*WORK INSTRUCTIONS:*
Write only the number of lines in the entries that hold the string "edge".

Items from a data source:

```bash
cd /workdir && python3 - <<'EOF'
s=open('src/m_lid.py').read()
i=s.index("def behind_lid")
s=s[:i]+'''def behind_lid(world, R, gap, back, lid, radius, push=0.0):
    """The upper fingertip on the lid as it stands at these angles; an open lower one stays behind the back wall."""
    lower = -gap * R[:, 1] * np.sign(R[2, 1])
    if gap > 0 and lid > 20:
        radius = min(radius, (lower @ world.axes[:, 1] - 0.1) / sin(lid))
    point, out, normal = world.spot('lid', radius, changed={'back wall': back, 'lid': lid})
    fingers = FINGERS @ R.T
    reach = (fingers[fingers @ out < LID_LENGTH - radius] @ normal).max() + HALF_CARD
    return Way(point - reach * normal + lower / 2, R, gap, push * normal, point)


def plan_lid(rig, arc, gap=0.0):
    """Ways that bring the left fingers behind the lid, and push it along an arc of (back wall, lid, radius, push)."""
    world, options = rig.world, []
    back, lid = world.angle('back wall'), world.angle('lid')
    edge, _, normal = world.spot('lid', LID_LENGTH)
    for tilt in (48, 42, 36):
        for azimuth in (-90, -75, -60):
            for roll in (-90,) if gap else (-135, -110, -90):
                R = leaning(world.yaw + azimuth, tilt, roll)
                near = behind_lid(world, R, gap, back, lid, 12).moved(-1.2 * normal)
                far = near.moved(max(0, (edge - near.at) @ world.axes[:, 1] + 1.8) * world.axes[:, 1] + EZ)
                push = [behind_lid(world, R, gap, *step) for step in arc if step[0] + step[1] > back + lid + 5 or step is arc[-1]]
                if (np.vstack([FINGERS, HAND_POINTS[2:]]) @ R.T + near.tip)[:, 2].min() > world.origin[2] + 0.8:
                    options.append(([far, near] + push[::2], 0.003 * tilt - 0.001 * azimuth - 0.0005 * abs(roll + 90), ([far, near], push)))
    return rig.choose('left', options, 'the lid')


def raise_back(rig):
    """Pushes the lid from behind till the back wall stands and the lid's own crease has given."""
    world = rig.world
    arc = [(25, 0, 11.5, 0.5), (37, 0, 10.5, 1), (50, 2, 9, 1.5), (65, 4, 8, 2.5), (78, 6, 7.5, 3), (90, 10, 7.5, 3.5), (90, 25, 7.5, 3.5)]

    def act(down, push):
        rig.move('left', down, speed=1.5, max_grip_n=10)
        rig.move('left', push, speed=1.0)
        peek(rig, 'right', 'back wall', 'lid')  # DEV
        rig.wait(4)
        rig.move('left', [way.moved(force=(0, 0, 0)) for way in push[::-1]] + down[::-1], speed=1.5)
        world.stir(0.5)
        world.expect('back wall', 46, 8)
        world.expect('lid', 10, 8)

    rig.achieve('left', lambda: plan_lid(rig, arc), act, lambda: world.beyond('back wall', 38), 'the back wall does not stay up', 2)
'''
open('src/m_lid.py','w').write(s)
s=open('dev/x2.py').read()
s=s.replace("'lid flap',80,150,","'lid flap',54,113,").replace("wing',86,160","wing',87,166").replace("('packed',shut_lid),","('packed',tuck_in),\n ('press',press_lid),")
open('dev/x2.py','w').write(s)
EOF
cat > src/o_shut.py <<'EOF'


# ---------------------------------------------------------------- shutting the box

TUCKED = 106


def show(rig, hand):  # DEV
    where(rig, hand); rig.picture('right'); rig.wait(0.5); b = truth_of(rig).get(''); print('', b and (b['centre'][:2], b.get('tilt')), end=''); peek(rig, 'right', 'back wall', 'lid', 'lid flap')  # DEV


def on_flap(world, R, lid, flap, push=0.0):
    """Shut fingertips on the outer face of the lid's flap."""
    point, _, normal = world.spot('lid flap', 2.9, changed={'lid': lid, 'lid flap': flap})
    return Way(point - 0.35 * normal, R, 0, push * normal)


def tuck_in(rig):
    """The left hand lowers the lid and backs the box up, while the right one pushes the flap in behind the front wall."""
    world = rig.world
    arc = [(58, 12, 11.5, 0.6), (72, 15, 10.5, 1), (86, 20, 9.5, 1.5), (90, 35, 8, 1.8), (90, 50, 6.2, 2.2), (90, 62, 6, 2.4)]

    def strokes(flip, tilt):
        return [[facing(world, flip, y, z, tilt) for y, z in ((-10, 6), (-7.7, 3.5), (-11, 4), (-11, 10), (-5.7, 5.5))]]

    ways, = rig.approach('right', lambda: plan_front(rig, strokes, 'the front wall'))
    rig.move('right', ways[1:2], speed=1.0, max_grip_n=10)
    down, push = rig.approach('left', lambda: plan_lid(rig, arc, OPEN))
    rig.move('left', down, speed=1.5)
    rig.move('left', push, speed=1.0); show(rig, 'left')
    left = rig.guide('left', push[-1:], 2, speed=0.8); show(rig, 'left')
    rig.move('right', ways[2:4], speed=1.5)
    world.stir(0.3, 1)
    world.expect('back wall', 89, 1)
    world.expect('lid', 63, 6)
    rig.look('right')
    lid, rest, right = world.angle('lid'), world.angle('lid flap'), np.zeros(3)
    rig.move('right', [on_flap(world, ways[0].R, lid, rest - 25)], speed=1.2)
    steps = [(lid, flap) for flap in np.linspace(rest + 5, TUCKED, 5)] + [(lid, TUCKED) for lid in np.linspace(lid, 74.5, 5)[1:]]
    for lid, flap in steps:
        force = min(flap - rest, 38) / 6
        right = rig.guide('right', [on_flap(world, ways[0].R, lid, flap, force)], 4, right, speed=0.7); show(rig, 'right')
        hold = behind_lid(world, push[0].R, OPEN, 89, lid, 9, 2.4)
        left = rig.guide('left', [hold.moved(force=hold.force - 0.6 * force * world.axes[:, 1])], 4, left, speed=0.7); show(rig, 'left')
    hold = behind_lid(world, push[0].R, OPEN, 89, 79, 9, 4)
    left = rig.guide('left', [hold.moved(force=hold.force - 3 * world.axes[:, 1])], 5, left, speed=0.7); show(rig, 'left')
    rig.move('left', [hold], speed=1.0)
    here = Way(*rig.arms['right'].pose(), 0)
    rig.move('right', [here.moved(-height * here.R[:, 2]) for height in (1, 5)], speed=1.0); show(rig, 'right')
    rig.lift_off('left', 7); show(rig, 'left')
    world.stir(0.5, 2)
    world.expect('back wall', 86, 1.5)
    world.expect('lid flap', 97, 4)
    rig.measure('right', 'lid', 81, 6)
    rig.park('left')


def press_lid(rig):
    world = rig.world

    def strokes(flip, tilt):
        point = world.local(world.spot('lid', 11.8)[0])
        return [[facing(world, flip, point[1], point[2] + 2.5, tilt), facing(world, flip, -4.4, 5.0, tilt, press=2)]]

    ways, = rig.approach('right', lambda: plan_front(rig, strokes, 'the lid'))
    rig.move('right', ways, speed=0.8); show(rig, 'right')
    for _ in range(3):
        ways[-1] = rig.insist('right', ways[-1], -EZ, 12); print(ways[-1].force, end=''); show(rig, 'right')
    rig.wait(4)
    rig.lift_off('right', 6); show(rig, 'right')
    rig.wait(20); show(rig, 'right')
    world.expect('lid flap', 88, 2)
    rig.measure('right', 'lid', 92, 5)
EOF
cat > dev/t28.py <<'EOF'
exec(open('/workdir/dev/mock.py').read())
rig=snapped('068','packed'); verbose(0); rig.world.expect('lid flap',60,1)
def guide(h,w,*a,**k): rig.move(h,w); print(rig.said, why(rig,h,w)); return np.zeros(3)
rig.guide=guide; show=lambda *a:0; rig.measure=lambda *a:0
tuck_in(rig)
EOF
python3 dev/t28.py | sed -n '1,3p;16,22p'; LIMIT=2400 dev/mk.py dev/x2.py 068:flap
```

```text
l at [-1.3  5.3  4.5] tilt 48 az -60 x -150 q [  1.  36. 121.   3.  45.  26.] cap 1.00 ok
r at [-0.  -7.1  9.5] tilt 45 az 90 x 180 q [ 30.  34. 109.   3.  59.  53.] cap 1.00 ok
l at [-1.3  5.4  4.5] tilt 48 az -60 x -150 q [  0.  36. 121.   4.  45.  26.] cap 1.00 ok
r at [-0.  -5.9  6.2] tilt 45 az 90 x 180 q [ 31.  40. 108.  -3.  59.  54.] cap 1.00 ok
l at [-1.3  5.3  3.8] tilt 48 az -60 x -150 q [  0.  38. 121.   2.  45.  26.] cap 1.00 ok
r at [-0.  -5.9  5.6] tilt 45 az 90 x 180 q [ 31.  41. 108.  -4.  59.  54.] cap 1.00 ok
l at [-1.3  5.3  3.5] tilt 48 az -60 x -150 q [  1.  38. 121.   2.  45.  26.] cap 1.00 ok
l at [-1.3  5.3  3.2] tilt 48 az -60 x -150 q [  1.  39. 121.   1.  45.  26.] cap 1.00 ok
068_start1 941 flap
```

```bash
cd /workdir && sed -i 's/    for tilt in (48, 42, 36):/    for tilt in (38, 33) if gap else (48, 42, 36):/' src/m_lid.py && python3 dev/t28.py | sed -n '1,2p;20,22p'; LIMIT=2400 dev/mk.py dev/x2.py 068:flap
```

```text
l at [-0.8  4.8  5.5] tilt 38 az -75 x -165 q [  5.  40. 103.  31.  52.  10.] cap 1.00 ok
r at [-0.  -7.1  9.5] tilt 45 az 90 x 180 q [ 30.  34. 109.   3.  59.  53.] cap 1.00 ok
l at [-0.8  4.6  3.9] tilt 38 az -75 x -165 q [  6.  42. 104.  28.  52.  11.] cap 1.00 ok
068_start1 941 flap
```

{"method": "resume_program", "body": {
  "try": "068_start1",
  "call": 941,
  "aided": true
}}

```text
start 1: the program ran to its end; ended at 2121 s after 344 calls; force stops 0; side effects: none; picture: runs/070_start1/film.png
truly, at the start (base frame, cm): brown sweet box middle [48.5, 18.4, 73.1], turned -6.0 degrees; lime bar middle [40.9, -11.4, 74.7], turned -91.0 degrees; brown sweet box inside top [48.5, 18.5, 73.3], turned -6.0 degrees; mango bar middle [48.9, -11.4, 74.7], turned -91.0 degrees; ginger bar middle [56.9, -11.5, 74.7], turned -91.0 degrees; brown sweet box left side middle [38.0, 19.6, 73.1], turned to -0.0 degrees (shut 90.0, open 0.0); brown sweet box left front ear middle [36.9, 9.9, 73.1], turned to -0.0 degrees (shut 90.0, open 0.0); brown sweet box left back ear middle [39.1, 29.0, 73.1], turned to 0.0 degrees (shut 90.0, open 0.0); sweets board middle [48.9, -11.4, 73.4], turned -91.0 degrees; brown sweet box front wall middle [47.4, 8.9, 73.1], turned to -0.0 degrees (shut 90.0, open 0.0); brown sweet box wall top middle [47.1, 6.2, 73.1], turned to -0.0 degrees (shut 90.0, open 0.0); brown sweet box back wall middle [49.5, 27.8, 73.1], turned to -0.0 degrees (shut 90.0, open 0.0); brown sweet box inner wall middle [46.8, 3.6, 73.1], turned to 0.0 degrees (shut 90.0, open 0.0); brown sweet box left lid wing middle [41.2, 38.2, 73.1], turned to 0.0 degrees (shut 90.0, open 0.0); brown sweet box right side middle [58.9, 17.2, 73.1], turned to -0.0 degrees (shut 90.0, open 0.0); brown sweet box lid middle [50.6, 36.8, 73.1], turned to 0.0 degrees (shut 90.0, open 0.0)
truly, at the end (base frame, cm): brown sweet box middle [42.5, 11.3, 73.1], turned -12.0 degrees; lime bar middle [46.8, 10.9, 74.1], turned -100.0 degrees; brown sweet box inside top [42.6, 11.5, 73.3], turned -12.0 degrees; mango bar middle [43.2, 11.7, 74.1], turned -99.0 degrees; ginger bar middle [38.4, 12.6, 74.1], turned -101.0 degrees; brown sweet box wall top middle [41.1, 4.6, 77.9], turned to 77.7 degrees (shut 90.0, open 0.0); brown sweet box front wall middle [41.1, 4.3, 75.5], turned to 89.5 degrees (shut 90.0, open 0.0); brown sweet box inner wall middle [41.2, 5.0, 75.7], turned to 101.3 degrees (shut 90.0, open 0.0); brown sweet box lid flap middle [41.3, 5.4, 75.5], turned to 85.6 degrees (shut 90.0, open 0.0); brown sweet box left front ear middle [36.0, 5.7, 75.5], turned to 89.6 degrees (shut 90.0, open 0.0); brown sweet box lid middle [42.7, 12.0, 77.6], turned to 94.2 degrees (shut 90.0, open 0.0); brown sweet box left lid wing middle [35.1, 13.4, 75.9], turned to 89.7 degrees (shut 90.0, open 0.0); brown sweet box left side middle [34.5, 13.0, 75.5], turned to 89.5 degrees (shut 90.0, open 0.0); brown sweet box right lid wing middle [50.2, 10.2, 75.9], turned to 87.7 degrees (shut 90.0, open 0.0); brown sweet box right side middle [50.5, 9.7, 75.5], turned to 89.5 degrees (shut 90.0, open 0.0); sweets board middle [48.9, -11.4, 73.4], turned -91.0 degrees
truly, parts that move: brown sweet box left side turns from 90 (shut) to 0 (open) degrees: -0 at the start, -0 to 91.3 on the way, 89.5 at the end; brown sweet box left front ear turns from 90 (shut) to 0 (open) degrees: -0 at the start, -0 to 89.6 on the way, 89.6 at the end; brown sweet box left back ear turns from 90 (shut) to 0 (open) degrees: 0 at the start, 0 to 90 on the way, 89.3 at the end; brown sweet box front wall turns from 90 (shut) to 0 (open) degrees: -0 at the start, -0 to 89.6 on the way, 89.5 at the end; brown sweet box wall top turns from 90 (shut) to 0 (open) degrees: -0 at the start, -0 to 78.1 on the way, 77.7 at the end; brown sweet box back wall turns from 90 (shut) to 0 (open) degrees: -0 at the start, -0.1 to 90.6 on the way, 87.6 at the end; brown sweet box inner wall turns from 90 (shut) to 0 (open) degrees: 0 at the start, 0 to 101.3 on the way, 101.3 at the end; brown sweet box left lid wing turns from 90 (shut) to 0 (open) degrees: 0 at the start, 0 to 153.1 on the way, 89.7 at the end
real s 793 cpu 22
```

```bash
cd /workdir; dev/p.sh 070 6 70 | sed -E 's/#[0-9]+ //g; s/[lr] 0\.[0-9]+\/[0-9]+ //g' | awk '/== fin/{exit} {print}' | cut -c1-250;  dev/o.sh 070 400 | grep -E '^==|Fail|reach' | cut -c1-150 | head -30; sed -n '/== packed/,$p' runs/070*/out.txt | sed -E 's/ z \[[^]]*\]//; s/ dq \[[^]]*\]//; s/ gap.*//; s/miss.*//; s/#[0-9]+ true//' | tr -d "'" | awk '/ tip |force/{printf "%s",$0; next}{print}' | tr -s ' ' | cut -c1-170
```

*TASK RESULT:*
2